Controls n=10 | Mild COVID-19 n=9 | Severe COVID-19 n=8 | Preeclampsia n=13 | |
---|---|---|---|---|
Maternal characteristics | ||||
Age (y) | 36.9 (31.6–38.7) | 36 (30.6–37.7) | 35.2 (24.7–39.1) | 29 (26–35.9) |
Ethnicity | ||||
White | 8 (80) | 5 (55.6) | 4 (50) | 4 (30.8) |
African | 0 (0) | 0 (0) | 1 (12.5) | 2 (15.4) |
Latin | 2 (20) | 3 (33.3) | 2 (25) | 2 (15.4) |
Asian | 0 (0) | 1 (11.1) | 1 (12.5) | 5 (38.5) a |
Pregestational body mass index (kg/m 2 ) | 22.4 (21.1–25.6) | 22.7 (20.3–28.7) | 21.8 (21–23.9) | 25.9 (21.9–28.4) |
Nulliparity | 7 (70) | 5 (55.6) | 2 (25) | 7 (53.8) |
Use of assisted reproductive technologies | 2 (20) | 0 (0) | 0 (0) | 0 (0) |
Smoking during pregnancy | 0 (0) | 0 (0) | 1 (12.5) | 0 (0) |
Perinatal outcomes | ||||
Gestational age at delivery (weeks) | 40.2 (38.9–41) | 39.1 (38.7–39.6) | 39.2 (38.3–41.1) | 39.1 (35.1–39.6) a |
Preterm delivery b | 1 (10) | 1 (11.1) | 2 (25) | 4 (30.8) |
Cesarean delivery | 1 (10) | 3 (33.3) | 2 (25) | 5 (38.5) |
Female gender | 4 (40) | 4 (44.4) | 5 (62.5) | 6 (46.1) |
Birthweight (g) | 2975 (2780–3220) | 3280 (2940–3335) | 3290 (2780–3670) | 2558 (2010–3268) |
Small-for-gestational age c | 3 (30) | 0 (0) | 0 (0) | 7 (53.8) |
APGAR score at 5 min <7 | 0 (0) | 0 (0) | 1 (12.5) | 1 (7.7) |
Umbilical artery pH | 7.21 (7.15–7.23) | 7.18 (7.12–7.21) | 7.17 (7.12–7.2) | 7.22 (7.17–7.24) |
Admission to neonatal intensive care unit | 1 (10) | 0 (0) | 1 (12.5) | 5 (38.5) |
a P <.05 by Mann–Whitney U, Pearson chi square, or Fisher exact tests as appropriate, compared with controls
b Preterm delivery defined as delivery occurring before 37 weeks of gestation
c Small-for-gestational-age defined as birthweight below the 10th centile according to local standards.
Endothelial and angiogenic circulating biomarkers are differentially altered in COVID-19 vs preeclampsia
Results on soluble biomarkers in the study populations are displayed in Figure 1 and Supplemental Table 1 . Most soluble biomarkers were similar in mild COVID-19 and controls with the exception of a significant increase in VWF:Ag.
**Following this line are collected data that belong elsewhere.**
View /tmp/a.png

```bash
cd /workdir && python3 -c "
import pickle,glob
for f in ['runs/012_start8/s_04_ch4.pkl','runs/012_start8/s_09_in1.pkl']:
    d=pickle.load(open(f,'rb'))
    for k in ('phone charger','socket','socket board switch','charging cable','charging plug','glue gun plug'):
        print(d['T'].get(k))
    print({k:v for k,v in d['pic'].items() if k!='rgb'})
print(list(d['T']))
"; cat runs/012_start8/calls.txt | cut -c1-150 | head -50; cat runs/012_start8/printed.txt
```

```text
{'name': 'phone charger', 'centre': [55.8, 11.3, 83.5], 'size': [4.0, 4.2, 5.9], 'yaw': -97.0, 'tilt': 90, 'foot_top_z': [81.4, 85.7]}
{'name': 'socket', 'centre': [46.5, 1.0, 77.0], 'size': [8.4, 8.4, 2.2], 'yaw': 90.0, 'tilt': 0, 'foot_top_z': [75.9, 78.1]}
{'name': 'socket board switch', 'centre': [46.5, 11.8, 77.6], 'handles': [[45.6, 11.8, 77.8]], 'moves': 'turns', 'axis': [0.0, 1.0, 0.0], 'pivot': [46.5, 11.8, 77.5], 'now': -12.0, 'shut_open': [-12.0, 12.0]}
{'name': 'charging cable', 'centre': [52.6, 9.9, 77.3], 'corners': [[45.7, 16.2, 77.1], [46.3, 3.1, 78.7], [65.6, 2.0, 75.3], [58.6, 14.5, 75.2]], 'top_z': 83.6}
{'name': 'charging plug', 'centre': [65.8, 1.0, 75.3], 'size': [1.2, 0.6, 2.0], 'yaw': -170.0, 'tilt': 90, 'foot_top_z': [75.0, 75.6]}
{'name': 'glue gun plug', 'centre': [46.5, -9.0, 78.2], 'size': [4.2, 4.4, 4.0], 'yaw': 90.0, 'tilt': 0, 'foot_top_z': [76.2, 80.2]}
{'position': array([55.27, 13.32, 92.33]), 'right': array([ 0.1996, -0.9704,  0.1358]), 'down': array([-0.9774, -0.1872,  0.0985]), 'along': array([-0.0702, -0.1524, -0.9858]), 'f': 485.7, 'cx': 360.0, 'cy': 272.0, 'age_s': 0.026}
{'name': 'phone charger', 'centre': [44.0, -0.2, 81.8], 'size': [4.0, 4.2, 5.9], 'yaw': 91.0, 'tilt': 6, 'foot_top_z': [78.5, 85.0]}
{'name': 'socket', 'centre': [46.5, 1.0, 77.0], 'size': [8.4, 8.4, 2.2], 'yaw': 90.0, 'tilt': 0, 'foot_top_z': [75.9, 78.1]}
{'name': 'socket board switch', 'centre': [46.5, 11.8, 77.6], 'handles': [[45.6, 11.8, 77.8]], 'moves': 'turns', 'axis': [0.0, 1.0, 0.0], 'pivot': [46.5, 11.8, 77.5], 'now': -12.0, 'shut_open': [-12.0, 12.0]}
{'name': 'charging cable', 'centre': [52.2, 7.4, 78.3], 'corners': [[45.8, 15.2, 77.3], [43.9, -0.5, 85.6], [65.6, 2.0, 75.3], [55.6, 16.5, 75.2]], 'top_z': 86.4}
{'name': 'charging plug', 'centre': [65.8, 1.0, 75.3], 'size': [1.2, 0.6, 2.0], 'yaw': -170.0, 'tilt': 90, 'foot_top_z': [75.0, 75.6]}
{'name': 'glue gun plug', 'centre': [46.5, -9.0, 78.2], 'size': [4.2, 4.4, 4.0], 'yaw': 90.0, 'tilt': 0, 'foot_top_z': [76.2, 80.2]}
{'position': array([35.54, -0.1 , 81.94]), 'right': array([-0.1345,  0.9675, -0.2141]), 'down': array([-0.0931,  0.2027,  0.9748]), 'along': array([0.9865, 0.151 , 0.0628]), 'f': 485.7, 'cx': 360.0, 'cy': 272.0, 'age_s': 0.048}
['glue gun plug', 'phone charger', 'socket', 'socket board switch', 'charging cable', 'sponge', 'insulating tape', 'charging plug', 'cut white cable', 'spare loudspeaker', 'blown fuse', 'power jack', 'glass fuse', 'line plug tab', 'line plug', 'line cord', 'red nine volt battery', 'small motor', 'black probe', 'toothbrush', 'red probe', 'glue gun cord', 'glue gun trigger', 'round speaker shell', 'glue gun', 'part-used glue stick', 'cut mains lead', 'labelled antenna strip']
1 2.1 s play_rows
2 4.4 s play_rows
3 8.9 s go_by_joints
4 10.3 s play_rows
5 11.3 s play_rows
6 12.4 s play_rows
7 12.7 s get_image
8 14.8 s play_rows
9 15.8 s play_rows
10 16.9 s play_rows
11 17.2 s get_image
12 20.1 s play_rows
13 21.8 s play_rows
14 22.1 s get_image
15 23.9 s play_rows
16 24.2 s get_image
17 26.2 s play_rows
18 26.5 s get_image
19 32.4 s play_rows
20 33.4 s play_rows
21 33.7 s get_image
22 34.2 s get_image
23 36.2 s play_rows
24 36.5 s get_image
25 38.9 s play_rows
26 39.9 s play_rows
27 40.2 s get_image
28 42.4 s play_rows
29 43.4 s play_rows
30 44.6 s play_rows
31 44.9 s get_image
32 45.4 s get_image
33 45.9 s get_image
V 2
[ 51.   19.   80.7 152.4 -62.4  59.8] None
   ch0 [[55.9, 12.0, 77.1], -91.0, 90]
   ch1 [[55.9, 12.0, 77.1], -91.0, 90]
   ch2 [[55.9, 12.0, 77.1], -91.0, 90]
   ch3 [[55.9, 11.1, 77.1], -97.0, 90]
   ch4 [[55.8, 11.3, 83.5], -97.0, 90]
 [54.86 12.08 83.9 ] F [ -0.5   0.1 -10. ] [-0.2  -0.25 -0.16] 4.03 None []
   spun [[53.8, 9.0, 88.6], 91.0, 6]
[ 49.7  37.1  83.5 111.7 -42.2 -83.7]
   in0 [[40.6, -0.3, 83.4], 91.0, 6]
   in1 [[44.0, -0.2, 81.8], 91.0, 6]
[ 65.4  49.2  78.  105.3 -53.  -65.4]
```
In contrast, profound alterations in endothelial, coagulation, immune, and angiogenic biomarkers were detected in severe COVID-19 including significantly higher concentrations of VCAM-1, sTNFRI, HS, VWF:Ag, and NETs, with a significant reduction of PlGF compared with controls. No differences were observed in Ang2, sFlt-1, C5b9, ADAMTS13, PAI, nor TM between patients with severe COVID-19 and controls. Pregnant women with preeclampsia exhibited remarkable alterations in soluble biomarkers in a distinct profile from the one observed in COVID-19. Cases of preeclampsia showed a marked increase in VCAM-1 and sTNFRI (significantly increased compared with controls and severe COVID-19 cases), with a striking reduction in VWF:Ag, VWF:GPIbM, VWF:Ag/VWF:GPIbM, and α2AP. As expected, reduced PlGF, increased sFlt-1 and Ang2, and a very high sFlt-1 to PlGF ratio were also observed in preeclampsia. In addition, a significant increase in C5b9 and NETs was also detected in preeclampsia compared with controls. HS, ADAMTS13, PAI, and TM remained unchanged in preeclampsia.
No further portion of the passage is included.